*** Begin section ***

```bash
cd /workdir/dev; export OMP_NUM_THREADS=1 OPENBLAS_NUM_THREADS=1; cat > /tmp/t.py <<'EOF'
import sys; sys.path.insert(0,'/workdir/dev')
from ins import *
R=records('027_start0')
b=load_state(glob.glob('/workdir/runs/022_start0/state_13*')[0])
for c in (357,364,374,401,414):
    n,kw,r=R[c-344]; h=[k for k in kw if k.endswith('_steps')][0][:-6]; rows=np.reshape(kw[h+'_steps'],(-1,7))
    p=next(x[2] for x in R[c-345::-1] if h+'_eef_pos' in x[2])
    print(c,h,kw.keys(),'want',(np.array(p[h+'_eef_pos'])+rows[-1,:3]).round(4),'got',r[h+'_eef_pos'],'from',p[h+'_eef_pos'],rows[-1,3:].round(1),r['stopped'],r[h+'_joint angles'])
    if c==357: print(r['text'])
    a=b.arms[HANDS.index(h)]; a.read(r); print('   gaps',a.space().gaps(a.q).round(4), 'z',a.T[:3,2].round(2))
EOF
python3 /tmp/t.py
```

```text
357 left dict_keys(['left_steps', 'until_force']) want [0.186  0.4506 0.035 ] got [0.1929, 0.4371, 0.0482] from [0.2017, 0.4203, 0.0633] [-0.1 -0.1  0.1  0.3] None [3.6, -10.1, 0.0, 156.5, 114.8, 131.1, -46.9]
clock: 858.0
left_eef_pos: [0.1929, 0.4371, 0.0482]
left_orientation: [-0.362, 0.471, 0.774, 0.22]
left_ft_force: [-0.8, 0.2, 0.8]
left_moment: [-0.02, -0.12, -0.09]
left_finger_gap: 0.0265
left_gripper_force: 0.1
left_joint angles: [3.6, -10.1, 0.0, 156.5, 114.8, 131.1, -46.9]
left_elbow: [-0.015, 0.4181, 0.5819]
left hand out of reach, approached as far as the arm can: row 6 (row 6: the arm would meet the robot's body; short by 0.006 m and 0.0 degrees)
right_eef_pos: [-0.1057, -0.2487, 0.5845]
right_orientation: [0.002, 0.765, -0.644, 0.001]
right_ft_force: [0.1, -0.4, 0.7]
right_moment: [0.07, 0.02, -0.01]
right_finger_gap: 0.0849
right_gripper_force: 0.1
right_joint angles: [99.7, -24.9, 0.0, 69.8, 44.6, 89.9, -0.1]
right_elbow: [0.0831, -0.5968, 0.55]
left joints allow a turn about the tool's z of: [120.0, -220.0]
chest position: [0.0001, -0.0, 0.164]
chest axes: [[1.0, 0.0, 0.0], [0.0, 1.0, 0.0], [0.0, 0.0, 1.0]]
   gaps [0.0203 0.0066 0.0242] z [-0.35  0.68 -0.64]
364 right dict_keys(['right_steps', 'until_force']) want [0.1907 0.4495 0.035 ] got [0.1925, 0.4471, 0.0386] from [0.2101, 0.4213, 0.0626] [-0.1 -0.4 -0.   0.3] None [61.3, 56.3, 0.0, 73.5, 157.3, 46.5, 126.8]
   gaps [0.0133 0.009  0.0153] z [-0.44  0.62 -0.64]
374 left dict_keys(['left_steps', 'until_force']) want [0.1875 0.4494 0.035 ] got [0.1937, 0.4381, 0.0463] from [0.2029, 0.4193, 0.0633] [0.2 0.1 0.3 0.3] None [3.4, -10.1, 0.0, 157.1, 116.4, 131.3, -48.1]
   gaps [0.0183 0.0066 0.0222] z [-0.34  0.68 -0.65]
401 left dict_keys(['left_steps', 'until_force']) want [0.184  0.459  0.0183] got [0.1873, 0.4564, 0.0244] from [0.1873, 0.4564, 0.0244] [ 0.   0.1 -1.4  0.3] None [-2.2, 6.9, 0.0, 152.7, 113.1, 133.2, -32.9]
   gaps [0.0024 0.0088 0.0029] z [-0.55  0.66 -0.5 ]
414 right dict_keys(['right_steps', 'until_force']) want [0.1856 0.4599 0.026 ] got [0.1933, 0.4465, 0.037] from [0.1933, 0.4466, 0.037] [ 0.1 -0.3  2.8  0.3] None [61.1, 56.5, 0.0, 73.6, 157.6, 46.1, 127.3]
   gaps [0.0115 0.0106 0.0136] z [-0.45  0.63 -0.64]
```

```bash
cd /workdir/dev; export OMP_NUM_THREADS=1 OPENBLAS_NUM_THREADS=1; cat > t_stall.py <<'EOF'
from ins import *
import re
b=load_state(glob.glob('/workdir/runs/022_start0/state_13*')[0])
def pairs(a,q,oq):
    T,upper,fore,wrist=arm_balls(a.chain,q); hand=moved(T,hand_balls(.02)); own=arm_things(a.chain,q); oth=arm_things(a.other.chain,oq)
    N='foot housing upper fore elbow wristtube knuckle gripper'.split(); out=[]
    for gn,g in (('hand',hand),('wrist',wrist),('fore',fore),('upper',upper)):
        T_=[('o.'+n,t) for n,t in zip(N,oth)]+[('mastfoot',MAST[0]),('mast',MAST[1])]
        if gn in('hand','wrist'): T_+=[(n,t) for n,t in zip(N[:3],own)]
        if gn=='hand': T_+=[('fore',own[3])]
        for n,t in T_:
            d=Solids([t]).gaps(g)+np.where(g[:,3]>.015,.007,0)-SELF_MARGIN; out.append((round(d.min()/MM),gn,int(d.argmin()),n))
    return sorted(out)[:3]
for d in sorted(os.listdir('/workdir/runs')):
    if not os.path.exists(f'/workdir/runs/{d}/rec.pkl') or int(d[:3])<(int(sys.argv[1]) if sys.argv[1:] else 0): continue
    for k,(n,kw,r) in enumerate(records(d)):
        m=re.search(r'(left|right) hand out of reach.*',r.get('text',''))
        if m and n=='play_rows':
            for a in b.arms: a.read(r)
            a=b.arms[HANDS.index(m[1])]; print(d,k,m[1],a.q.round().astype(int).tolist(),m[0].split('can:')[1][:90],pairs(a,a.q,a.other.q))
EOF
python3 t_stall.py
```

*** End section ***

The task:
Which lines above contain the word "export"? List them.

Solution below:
cd /workdir/dev; export OMP_NUM_THREADS=1 OPENBLAS_NUM_THREADS=1; cat > /tmp/t.py <<'EOF'
cd /workdir/dev; export OMP_NUM_THREADS=1 OPENBLAS_NUM_THREADS=1; cat > t_stall.py <<'EOF'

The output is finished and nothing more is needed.